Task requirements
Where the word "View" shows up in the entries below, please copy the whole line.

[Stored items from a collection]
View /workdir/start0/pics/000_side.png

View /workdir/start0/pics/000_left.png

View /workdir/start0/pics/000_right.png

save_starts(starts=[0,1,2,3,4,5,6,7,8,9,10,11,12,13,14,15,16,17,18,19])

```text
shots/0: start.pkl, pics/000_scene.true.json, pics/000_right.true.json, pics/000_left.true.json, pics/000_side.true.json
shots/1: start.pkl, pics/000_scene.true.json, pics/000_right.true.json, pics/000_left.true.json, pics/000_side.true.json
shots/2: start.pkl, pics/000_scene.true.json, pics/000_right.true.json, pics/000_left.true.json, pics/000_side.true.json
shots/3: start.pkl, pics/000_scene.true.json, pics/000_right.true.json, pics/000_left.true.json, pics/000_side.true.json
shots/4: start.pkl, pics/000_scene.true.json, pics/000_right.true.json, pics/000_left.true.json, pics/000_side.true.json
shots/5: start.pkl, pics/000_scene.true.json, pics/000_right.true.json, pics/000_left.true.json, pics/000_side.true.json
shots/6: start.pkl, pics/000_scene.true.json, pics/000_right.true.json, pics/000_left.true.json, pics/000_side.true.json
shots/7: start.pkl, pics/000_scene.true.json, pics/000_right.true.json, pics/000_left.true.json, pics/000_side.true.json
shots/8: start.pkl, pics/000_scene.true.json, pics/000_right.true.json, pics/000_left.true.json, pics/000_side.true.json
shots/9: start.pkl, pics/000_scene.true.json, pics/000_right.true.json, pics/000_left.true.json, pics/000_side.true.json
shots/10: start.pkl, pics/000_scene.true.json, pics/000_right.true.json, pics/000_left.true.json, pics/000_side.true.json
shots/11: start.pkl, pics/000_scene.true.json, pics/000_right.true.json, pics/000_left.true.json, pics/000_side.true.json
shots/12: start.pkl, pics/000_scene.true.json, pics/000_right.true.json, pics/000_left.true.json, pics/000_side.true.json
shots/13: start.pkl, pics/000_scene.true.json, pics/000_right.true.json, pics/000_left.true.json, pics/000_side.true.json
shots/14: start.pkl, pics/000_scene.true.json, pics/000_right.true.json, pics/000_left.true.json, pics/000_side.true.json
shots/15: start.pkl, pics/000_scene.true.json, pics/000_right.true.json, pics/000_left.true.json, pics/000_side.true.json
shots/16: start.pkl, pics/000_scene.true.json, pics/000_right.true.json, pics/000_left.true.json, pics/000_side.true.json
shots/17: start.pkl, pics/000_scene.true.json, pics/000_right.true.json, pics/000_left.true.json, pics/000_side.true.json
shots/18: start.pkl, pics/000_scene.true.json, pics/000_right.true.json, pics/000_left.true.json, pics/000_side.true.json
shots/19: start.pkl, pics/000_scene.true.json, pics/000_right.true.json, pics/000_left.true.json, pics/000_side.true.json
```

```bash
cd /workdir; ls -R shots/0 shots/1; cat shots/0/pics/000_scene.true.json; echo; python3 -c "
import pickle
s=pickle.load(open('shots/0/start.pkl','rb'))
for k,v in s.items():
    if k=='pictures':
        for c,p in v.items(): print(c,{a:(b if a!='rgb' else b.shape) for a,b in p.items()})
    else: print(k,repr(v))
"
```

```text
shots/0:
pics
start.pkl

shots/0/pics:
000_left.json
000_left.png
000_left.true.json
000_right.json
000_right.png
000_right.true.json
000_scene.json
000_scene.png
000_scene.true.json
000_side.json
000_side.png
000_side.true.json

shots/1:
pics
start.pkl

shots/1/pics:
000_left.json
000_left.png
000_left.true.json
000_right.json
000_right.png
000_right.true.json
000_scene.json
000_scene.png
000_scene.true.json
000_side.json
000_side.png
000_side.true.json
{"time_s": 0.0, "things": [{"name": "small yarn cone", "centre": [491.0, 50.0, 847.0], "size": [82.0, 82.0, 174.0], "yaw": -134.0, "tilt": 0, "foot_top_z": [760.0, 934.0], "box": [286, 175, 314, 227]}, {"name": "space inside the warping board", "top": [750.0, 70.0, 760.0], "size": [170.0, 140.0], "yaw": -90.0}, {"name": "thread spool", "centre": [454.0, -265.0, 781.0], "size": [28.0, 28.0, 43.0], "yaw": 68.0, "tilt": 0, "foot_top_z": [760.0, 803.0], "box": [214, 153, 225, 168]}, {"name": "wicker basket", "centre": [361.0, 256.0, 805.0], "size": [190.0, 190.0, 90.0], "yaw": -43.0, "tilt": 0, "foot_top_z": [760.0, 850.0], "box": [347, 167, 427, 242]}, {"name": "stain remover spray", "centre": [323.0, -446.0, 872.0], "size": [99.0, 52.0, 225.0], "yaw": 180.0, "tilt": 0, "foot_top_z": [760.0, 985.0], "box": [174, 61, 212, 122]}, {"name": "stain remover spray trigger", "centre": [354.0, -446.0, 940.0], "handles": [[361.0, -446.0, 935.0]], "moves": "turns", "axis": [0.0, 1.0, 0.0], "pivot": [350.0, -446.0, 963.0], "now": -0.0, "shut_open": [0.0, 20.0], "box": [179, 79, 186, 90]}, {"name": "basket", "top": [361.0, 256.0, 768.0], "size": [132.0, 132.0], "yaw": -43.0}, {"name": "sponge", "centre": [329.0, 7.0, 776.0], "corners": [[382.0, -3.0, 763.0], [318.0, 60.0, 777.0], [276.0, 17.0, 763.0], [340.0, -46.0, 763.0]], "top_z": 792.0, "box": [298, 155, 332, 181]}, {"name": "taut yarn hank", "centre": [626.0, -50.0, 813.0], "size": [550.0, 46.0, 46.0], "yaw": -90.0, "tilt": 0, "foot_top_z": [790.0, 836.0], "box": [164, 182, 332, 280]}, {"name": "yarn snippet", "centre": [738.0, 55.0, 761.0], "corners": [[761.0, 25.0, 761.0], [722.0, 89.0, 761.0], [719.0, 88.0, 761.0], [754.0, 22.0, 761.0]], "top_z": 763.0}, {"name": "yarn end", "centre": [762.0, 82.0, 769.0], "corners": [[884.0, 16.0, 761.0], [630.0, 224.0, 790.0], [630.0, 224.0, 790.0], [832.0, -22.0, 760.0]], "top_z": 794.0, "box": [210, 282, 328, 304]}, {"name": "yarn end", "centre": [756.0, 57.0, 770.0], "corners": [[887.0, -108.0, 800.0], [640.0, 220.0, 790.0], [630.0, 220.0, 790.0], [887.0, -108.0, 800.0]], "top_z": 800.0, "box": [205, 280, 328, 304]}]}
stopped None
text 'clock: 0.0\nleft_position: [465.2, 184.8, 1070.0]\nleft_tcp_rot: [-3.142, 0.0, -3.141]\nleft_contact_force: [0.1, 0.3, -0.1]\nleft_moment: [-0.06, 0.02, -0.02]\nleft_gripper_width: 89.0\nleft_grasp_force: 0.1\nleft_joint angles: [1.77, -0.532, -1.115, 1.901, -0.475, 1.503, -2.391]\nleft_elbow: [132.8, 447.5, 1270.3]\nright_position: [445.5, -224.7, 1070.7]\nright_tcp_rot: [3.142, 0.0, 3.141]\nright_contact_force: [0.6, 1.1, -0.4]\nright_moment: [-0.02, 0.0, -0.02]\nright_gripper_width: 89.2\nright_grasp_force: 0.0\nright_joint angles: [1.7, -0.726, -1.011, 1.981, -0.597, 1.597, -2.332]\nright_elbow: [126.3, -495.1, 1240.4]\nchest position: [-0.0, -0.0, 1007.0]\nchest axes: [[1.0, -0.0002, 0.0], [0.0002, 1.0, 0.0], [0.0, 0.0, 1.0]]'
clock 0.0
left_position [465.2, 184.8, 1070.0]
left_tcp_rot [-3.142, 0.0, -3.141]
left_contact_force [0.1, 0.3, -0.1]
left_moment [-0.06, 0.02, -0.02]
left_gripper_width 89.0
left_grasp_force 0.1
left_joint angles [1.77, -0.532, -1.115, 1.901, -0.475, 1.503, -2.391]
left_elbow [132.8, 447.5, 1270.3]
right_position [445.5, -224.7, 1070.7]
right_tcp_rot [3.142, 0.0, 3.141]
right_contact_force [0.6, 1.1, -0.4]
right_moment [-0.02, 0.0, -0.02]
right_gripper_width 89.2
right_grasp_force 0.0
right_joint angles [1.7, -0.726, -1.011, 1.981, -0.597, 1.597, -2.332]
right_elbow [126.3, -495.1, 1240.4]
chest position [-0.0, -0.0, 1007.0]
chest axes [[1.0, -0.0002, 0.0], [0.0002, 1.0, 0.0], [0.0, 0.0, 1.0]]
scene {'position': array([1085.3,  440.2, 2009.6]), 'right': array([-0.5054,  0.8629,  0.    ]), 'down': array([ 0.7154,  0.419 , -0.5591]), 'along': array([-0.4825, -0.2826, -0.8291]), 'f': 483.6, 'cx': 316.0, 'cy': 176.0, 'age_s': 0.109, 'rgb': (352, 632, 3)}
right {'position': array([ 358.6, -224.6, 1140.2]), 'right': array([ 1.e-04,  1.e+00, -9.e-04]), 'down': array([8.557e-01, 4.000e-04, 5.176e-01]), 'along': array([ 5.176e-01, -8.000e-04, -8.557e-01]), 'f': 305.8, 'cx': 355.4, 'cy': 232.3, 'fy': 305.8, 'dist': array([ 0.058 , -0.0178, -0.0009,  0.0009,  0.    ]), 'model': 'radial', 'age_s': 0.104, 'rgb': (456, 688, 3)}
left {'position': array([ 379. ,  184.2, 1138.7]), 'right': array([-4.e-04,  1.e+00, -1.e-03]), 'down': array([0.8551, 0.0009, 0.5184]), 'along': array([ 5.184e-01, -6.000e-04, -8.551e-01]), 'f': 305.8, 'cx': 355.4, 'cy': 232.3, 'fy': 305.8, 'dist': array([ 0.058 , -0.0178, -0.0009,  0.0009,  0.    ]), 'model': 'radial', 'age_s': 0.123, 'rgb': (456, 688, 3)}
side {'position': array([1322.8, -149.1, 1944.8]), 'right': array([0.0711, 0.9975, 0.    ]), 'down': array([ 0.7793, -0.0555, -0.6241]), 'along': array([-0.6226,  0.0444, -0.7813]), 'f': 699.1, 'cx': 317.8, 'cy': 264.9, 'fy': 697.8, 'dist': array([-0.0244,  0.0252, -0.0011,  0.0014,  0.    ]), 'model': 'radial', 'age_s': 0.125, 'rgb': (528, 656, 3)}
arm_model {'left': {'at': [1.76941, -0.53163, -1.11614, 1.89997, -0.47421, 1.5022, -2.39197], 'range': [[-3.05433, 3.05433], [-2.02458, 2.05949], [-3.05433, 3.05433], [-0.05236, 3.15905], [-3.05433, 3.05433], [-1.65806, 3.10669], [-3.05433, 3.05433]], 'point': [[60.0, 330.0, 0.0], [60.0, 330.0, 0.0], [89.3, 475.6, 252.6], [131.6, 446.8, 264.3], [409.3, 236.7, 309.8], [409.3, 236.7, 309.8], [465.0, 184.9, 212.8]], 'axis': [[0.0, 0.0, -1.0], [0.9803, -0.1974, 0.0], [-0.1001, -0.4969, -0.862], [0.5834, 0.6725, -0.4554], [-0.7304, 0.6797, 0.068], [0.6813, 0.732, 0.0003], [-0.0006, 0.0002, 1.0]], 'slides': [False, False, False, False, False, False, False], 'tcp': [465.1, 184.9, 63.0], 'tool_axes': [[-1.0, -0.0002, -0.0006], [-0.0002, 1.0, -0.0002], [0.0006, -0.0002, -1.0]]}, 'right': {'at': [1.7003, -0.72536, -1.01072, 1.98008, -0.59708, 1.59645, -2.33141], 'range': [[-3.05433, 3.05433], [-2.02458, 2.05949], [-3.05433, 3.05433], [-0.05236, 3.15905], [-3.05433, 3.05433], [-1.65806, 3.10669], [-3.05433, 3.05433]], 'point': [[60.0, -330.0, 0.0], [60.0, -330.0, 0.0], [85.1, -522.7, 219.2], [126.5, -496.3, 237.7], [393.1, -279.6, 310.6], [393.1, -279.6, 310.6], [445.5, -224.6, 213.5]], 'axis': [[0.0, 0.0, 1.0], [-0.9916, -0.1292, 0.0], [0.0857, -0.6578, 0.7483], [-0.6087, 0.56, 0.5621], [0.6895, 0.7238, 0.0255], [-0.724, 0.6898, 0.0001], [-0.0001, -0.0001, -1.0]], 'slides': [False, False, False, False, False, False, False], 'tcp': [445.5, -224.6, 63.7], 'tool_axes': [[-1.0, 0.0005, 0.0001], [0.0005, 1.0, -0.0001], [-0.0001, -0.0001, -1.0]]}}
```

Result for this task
View /workdir/start0/pics/000_side.png
View /workdir/start0/pics/000_left.png
View /workdir/start0/pics/000_right.png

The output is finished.